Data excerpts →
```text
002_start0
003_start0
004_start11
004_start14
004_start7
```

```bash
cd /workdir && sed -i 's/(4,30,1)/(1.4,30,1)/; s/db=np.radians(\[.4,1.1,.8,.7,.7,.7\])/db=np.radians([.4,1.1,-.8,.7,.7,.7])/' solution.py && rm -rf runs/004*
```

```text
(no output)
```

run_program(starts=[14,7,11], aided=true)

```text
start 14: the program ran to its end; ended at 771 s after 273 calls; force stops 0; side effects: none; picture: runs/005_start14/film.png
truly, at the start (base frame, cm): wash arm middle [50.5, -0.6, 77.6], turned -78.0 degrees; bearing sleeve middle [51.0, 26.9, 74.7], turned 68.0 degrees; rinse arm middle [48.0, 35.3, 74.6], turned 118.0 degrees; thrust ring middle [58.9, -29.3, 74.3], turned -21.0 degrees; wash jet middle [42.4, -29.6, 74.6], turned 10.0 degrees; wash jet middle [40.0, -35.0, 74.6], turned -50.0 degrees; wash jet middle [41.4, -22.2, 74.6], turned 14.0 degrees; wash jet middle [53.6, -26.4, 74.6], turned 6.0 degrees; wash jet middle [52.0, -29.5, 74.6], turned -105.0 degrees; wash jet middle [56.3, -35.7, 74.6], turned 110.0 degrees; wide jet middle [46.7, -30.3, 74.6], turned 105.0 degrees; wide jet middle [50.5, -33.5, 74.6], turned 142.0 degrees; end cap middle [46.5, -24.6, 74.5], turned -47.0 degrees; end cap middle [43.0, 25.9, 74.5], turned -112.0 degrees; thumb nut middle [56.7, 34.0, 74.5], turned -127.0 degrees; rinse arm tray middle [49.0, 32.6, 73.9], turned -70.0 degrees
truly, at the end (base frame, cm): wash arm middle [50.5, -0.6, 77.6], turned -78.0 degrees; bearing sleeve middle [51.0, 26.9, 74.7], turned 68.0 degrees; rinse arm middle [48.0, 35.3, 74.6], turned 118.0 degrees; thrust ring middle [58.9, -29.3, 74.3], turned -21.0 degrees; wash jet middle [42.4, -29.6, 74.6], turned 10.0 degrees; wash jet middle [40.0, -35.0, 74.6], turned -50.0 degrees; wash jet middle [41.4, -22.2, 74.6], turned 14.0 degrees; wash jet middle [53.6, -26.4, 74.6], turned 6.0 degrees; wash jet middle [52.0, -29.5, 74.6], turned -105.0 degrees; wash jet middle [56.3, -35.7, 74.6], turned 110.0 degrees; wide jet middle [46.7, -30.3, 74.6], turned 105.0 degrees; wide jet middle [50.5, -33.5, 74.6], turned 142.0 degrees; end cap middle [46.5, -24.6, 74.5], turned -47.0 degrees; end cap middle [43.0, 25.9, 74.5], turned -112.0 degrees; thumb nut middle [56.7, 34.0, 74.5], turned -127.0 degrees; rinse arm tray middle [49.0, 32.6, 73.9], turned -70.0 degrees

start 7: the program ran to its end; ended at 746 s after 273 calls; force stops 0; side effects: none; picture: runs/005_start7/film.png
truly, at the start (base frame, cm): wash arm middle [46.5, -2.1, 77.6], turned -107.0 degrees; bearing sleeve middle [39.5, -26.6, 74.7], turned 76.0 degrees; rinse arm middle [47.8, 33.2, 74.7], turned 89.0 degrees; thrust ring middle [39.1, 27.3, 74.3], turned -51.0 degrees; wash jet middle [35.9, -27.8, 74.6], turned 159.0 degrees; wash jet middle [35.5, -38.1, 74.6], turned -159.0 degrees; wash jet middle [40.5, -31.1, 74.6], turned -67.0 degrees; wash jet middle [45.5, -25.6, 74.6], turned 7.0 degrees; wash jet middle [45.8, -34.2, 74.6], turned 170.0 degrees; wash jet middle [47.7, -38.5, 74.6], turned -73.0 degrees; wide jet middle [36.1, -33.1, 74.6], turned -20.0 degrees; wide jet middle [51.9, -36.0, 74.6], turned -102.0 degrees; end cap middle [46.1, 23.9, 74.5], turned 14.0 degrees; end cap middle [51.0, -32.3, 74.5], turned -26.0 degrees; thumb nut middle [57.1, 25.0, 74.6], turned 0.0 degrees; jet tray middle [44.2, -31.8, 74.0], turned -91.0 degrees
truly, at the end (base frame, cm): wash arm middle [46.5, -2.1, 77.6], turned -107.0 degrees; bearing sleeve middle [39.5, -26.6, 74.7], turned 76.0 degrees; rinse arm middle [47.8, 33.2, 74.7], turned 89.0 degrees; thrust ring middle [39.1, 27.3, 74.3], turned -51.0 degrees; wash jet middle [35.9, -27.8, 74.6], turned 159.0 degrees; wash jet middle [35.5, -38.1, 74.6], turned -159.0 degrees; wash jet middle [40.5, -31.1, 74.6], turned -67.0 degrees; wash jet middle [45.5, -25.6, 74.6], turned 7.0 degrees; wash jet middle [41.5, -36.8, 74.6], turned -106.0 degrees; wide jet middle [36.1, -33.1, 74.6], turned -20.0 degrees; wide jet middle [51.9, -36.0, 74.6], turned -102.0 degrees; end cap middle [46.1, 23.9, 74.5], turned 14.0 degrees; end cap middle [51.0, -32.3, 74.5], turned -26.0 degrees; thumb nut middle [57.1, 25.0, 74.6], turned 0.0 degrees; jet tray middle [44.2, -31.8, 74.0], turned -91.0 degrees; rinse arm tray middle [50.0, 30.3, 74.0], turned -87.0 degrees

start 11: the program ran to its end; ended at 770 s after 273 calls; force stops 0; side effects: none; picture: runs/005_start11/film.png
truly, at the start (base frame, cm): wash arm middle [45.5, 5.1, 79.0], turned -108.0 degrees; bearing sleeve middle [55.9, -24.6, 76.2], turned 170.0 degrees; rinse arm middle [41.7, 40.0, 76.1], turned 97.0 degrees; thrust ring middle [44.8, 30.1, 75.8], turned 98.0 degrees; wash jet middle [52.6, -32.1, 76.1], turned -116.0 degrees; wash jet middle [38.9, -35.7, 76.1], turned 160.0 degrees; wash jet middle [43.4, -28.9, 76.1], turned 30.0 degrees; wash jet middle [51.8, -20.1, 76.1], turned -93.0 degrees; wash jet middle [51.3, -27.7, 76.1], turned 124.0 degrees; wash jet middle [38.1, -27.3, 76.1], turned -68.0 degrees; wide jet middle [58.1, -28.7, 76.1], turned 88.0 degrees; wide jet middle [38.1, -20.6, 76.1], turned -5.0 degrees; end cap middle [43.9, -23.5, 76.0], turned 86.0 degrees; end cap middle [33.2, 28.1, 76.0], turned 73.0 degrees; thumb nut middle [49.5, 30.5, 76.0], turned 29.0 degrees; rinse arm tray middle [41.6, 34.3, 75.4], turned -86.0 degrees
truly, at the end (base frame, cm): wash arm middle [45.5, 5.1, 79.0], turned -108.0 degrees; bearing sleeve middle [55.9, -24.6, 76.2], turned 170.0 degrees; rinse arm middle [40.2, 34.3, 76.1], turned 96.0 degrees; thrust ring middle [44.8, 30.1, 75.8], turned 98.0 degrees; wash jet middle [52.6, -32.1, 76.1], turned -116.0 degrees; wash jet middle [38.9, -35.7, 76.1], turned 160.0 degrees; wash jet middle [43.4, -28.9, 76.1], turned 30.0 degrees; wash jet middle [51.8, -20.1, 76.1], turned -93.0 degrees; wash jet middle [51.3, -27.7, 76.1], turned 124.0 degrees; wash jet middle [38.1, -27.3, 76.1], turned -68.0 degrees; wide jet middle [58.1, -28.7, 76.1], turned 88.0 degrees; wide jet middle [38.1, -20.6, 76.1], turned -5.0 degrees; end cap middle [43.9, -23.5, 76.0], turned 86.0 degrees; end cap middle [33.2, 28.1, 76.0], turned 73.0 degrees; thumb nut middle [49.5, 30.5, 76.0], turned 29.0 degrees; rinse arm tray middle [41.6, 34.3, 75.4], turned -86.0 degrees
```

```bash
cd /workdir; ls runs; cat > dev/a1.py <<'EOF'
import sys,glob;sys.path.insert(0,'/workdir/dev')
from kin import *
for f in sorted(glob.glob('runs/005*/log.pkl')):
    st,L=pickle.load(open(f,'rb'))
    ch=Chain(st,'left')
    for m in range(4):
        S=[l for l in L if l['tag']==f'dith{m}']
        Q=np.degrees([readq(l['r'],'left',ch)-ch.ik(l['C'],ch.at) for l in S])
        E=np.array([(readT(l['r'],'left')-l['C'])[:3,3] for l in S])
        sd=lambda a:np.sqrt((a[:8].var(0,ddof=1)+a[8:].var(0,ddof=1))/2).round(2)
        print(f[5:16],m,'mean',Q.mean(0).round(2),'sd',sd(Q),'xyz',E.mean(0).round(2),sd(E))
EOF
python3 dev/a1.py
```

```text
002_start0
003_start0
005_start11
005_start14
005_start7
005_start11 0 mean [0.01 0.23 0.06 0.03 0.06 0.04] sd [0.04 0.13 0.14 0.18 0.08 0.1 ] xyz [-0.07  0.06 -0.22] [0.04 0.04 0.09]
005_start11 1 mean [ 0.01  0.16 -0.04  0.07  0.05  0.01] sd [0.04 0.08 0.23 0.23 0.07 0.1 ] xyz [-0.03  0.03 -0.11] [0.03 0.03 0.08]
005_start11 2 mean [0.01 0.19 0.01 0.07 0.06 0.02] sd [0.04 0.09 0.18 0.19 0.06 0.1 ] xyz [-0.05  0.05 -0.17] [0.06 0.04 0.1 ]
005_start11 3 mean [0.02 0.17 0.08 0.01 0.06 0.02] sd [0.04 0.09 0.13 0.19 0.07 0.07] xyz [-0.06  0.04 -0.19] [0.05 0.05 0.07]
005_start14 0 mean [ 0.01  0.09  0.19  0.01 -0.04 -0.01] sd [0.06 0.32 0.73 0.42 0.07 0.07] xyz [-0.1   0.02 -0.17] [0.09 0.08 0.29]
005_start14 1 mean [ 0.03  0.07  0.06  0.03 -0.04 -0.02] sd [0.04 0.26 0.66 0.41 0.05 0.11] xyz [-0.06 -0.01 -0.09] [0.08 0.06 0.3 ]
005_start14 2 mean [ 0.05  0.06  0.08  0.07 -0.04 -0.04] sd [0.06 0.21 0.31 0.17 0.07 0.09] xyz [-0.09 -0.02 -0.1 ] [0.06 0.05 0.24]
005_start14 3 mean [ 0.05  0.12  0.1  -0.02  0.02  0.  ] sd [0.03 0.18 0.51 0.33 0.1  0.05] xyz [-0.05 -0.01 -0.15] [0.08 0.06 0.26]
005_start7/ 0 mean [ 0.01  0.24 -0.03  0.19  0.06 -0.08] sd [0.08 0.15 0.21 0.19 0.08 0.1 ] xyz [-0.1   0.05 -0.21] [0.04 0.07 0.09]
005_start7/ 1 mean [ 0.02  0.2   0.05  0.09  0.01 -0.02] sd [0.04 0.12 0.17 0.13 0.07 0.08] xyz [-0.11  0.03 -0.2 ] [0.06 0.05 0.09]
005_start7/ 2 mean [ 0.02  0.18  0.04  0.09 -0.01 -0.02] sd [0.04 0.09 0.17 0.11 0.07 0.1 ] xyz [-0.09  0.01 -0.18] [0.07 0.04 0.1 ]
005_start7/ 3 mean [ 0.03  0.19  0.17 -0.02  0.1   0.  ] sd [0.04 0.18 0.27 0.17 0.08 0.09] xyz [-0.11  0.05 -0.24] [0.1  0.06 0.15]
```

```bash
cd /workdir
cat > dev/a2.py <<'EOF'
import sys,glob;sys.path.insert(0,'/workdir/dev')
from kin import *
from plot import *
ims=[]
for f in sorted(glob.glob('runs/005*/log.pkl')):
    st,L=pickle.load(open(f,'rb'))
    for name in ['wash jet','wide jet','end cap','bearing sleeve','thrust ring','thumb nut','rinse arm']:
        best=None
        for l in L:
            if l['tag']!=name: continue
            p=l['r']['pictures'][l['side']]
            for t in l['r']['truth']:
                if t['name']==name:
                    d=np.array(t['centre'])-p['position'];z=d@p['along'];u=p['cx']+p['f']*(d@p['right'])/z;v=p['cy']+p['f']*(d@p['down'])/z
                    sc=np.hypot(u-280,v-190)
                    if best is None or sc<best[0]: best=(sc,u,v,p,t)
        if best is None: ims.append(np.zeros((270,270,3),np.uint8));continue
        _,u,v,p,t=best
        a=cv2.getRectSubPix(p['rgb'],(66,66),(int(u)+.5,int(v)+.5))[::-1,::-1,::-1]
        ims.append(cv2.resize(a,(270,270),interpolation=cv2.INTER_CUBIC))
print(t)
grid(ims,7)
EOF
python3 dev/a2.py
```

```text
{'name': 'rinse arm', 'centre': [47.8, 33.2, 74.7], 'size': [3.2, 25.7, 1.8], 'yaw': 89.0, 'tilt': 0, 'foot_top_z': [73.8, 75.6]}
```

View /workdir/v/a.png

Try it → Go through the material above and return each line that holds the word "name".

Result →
    for name in ['wash jet','wide jet','end cap','bearing sleeve','thrust ring','thumb nut','rinse arm']:
            if l['tag']!=name: continue
                if t['name']==name:
{'name': 'rinse arm', 'centre': [47.8, 33.2, 74.7], 'size': [3.2, 25.7, 1.8], 'yaw': 89.0, 'tilt': 0, 'foot_top_z': [73.8, 75.6]}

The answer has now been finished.